The official opening of Tales from Planet Earth followed a reception at the historic Orpheum Theatre in
downtown Madison. Mayor Dave Cieslewicz welcomed a crowd of more than 1000 people who turned out for the
night's festivities. "It's moments like these that I am so proud to be Mayor of Madison," Cieslewicz
told the audience. His introductory remarks pointed to the power of joining the environmental community and the arts
community through this unique event as we face the challenge of global climate change.
Bill McKibben followed in his lecture by insisting, "We need a [climate change] movement
as strong, as big, as morally urgent, as passionate, as willing to sacrifice as the civil rights movement was a generation ago. If we
don't get it then we won't get the amount of change in the time that we need it … we either win soon or we don't win at all." McKibben,
who is featured in the film, Everything's Cool, is currently leading the Step It Up
campaigns to mobilize citizens across the United States in demand of government action on climate change. You can read a synopsis of the evening from the Isthmus Daily Page here. On Saturday, November 3, Tales from Planet Earth unfolded its programming along two themes:
"Surreal Worlds" and "Close Encounters."
The films of "Surreal Worlds" revealed realities beyond that which the human mind, even in
its wildest fantasies, could imagine or comprehend. Celebrating the ability of nature to play
endless tricks upon us, this stream highlighted the work of French cinematographers in capturing
the unseen and unfamiliar world of animal lives. Audiences laughed and sighed with the stories of minute
creatures in Microcosmos and wondered at the amazing pregnant male seahorses in L'Hippocampe,
part of the Jean Painlevé film screenings.
In its journey into the past, present, and future of ethnographic film, the "Close Encounters"
theme probed the ways in which film transforms our understanding of the relationships of different
peoples, cultures, and environments. Evolutionary ecologist, Randy Olson started off the program
with his award-winning documentary, Flock of Dodos: The Evolution-Intelligent Design Circus. Throughout
the day, audiences explored the worlds of Native Americans in Quebec, aborigines in Northern Australia,
coal-miners in 1970's Kentucky and Rastafarians displaced from their homes in Monserrat. Saturday night, the festival culminated with a dance and reception. Hundreds of festival-goers celebrated with music, food and drink.
On Sunday, November 4, the festival
addressed two very different themes in "Animating Nature" and "Consuming Lives."

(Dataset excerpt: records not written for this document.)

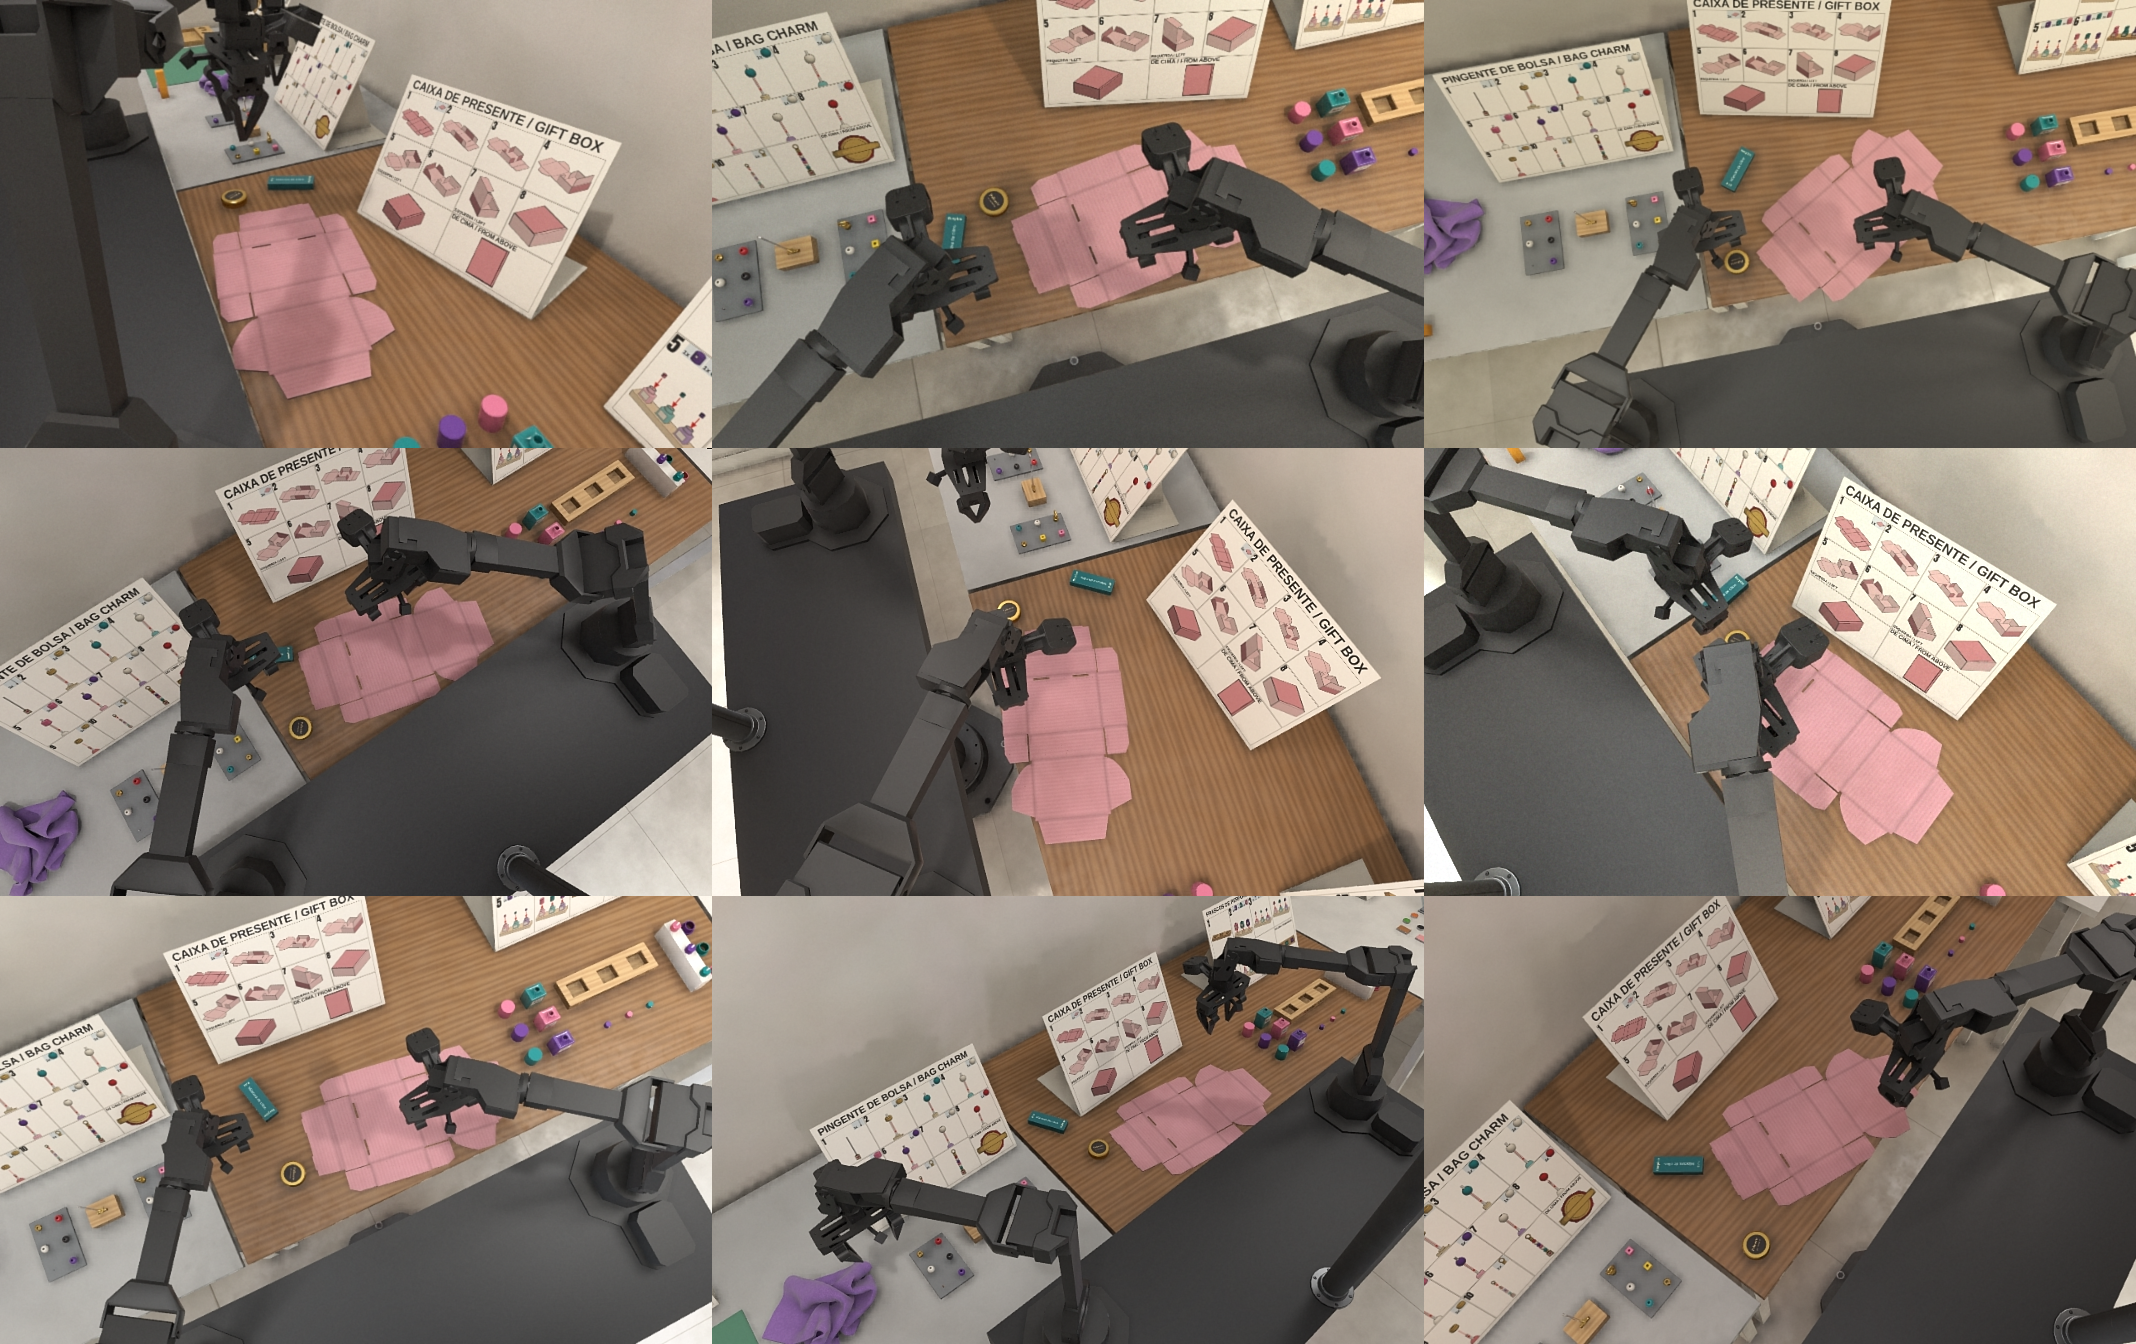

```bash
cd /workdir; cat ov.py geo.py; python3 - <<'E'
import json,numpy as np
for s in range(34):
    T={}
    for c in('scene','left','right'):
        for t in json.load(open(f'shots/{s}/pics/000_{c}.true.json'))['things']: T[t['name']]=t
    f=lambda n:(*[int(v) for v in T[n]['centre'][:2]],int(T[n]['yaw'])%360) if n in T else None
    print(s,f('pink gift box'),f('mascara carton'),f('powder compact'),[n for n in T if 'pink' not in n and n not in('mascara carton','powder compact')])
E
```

As part of the "Animating Nature Series" at the Orpheum Theatre,
filmmaker and penguin expert, Lloyd Davis, presented a film retrospective, "From Frozen Toes to Happy Feet" which
explored how films accurately and inaccurately portray these birds. Later in the day, older children entered a futuristic animated world in the Japanese feature, Nausicaä of the Valley of the Winds. Audiences also enjoyed some Disney classics like Bambi and Beaver Valley on the big screen.
"Consuming Lives" asked audiences at the UW Cinematheque to take a deep-hearted look at how our own patterns of consumption connect us to a web of economic and material relations that affect human lives in inequitable ways across the globe. From an environmental catastrophe in India to a devastating invasive species in Tanzania, audience members experienced four heart-wrenching and thought-provoking films.